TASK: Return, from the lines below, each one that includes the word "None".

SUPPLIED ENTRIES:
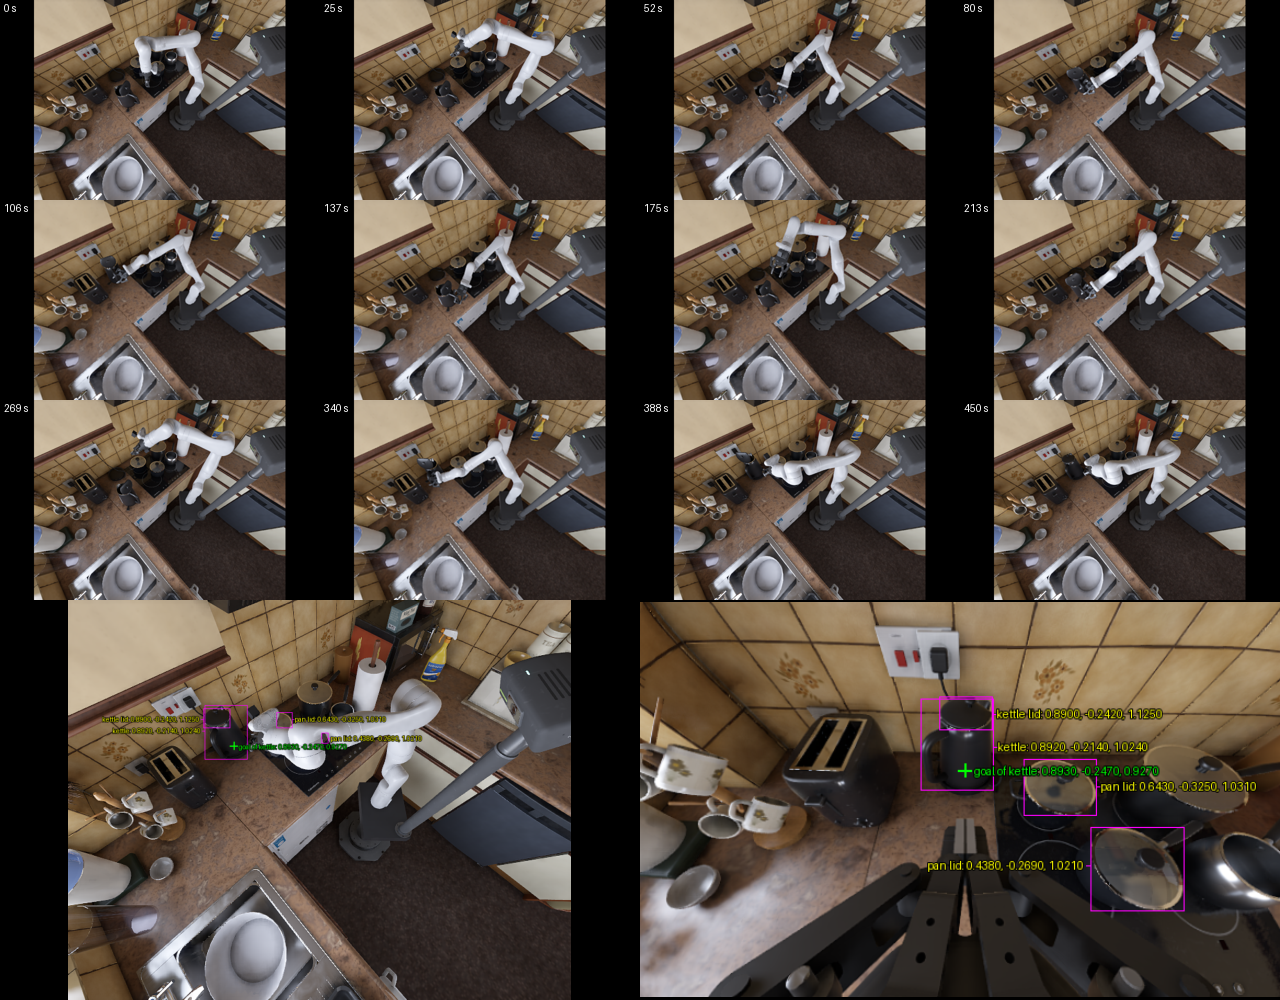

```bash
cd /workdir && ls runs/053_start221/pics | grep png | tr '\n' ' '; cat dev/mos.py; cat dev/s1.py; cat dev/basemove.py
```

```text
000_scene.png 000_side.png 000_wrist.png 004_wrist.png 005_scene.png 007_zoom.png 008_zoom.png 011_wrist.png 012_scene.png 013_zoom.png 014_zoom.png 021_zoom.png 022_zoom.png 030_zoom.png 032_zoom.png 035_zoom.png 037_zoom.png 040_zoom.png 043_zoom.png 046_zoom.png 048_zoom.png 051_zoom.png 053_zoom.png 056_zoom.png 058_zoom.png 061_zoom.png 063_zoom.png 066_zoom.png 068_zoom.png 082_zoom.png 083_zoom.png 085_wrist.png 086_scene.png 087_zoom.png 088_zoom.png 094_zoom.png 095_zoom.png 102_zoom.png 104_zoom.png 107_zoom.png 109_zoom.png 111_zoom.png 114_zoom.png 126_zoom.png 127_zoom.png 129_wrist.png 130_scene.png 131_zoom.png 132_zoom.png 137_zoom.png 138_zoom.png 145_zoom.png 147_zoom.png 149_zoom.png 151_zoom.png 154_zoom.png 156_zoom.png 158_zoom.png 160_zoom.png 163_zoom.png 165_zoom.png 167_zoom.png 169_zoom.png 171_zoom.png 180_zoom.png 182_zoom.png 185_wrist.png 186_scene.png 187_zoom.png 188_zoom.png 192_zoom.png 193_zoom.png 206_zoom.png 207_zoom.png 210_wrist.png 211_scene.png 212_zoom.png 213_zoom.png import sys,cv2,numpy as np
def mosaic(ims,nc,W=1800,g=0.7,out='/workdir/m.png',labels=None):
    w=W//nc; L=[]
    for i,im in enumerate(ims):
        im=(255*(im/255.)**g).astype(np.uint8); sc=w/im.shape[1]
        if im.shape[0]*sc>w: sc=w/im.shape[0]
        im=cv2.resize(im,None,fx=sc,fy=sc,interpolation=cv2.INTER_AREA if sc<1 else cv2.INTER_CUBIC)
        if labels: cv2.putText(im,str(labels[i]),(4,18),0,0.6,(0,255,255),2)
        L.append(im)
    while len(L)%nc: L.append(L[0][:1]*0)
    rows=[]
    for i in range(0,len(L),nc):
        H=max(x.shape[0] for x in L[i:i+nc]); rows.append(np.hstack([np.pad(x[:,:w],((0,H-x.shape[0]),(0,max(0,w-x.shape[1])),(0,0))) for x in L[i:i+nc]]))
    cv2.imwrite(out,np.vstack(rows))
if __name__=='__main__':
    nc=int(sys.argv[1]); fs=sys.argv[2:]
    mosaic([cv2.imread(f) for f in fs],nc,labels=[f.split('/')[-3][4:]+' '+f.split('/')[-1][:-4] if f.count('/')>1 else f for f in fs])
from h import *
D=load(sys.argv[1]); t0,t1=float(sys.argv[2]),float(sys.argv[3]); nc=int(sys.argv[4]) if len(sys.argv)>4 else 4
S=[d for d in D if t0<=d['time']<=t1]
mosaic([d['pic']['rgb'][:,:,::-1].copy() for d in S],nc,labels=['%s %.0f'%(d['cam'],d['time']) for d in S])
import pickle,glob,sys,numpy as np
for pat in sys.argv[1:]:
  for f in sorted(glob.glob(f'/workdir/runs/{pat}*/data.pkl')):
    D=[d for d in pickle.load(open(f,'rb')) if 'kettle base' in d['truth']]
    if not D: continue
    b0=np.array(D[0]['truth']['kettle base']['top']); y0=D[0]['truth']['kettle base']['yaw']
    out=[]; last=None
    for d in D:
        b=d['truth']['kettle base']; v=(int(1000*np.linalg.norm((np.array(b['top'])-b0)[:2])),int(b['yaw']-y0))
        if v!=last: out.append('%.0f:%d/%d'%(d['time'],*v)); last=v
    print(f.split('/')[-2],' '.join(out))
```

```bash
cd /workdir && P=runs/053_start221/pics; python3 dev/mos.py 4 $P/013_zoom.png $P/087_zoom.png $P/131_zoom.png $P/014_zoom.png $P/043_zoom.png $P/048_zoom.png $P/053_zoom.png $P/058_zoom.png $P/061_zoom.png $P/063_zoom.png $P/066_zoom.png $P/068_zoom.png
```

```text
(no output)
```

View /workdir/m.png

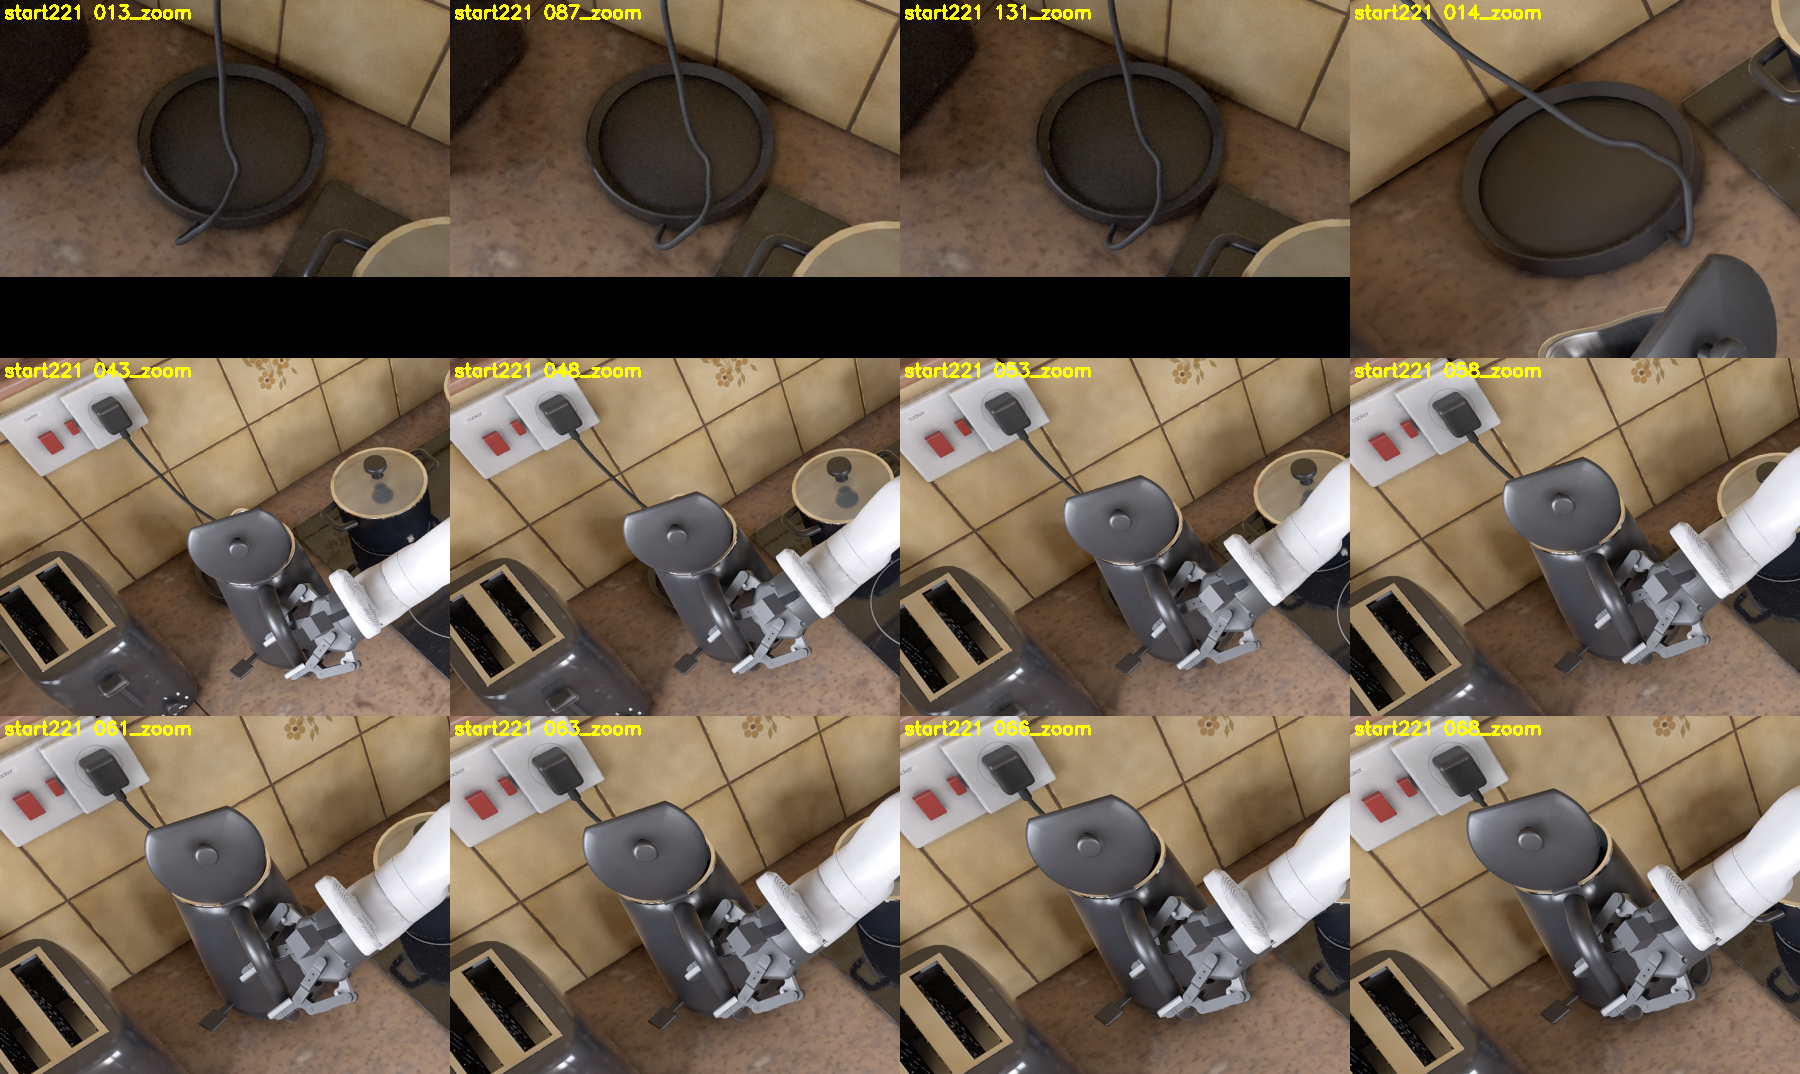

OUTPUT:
def mosaic(ims,nc,W=1800,g=0.7,out='/workdir/m.png',labels=None):
        im=cv2.resize(im,None,fx=sc,fy=sc,interpolation=cv2.INTER_AREA if sc<1 else cv2.INTER_CUBIC)
    out=[]; last=None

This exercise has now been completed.